[AUDIENCE] Hey, Andreas.
Thank you so much for everything that you’ve done
for the Bitcoin community and open blockchains.
My question is, how secure is Google Authenticator?
Can they hack [your wallet] as a middleman? Thank you.
That is a great question. Google Authenticator is a
one-time password, two-factor authentication system…
that has a security key installed on your phone.
How secure that is, depends
on how secure the phone is.
If you put Google Authenticator on an Android 5.0
phone that doesn’t have a hardware security module,
or as it is called in Apple terms the Secure Element,
then that key is floating around in memory.
Other applications that you may have downloaded
and allowed far too wide permissions…
can reach into the memory, pull that private key,
and then they have your second factor.
You hear all of that and… this is exactly the problem
with the point at which a regular user says,
“Well, screw that! I’m not using two-factor then.
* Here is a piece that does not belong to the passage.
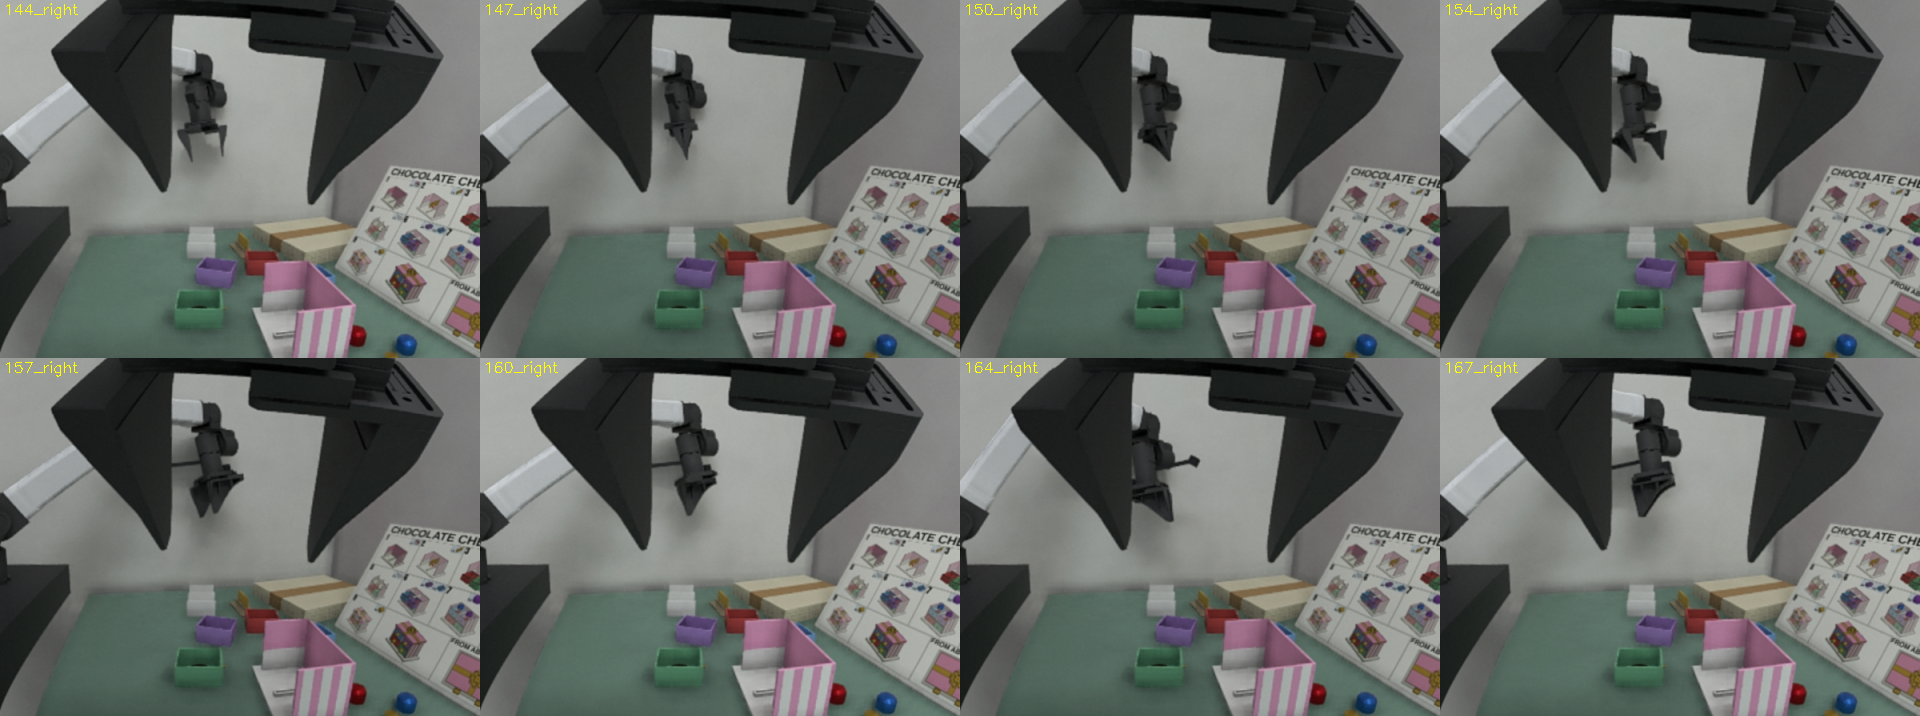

I will just use one factor because clearly…
as Andreas just said, this Google Authenticator
(in one obscure scenario) could be compromised.”
The truth is, using [two-factor authentication] will make you thousands of times more secure than not using it.
The alternative is doing something else like
SMS two-factor, which is far more vulnerable.
Most people have devices that are quite secure.
Smartphones nowadays are quite robust
devices, they’re not as easy to hack.
Your smartphone is probably the most secure device
you have, [enough] to store keys for small amounts.
Having two-factor versus not having two-factor is the
[choice here]. Yes, there are obscure vulnerabilities.
Better yet, use a hardware one-time password two-factor
device, like YubiKey. Google is [also] making one.
These are hardware devices that store signing keys.
My laptop has [one of these things plugged in] on
the edge, I just have to tap it when I want to login.
That is better than [Google Authenticator], but both
of those solutions are thousands of times better…
than not [using two-factor authentication].
That is really the calculation you need to think about.
[AUDIENCE] My name is Karen. The project I work on
is out in border towns and frontier markets.
Some of the places we [work in] are tough.
One of the things we are running up [against] is the
complete lack of affordable hardware security.
We know of people in the space who are working
on this, but sub-$10 cards don’t exist [right now].
Even then, on-boarding merchants who are
fairly sophisticated, that use feature phones…
with SIM cards for online banking,
but they still can’t access credit…
This is the kind of security things that
I deal with, day-in and day-out.
[ANDREAS] Absolutely. The simple answer is,
you have to wait. We’re not ready for that yet.
That doesn’t mean it’s not coming.
Judging the technology or the market by what is
available today, misses the evolution of this technology.
We’re talking about a technology that, like
many others, is affected by Moore’s Law;
affected by exponential trends in development, interaction between multiple different projects,
that all push together in lowering the cost
of electronics and consumer devices.
If you miss that point, you will judge it the wrong way.
In the early ’90s, if you looked at who owned
cellphones, when they were the size of a suitcase…
I had a cell phone in 1991, it was big [with an antenna],
and the battery lasted for an awesome fifteen minutes.
I had it because my job paid for it, [otherwise]
I can guarantee you I couldn’t afford it.
The only people I knew who had
cellphones at the time were millionaires.
What’s ironic is, if you had [judged]
cellphones at that time, you would think,
‘This tool isn’t helping the people who need help!’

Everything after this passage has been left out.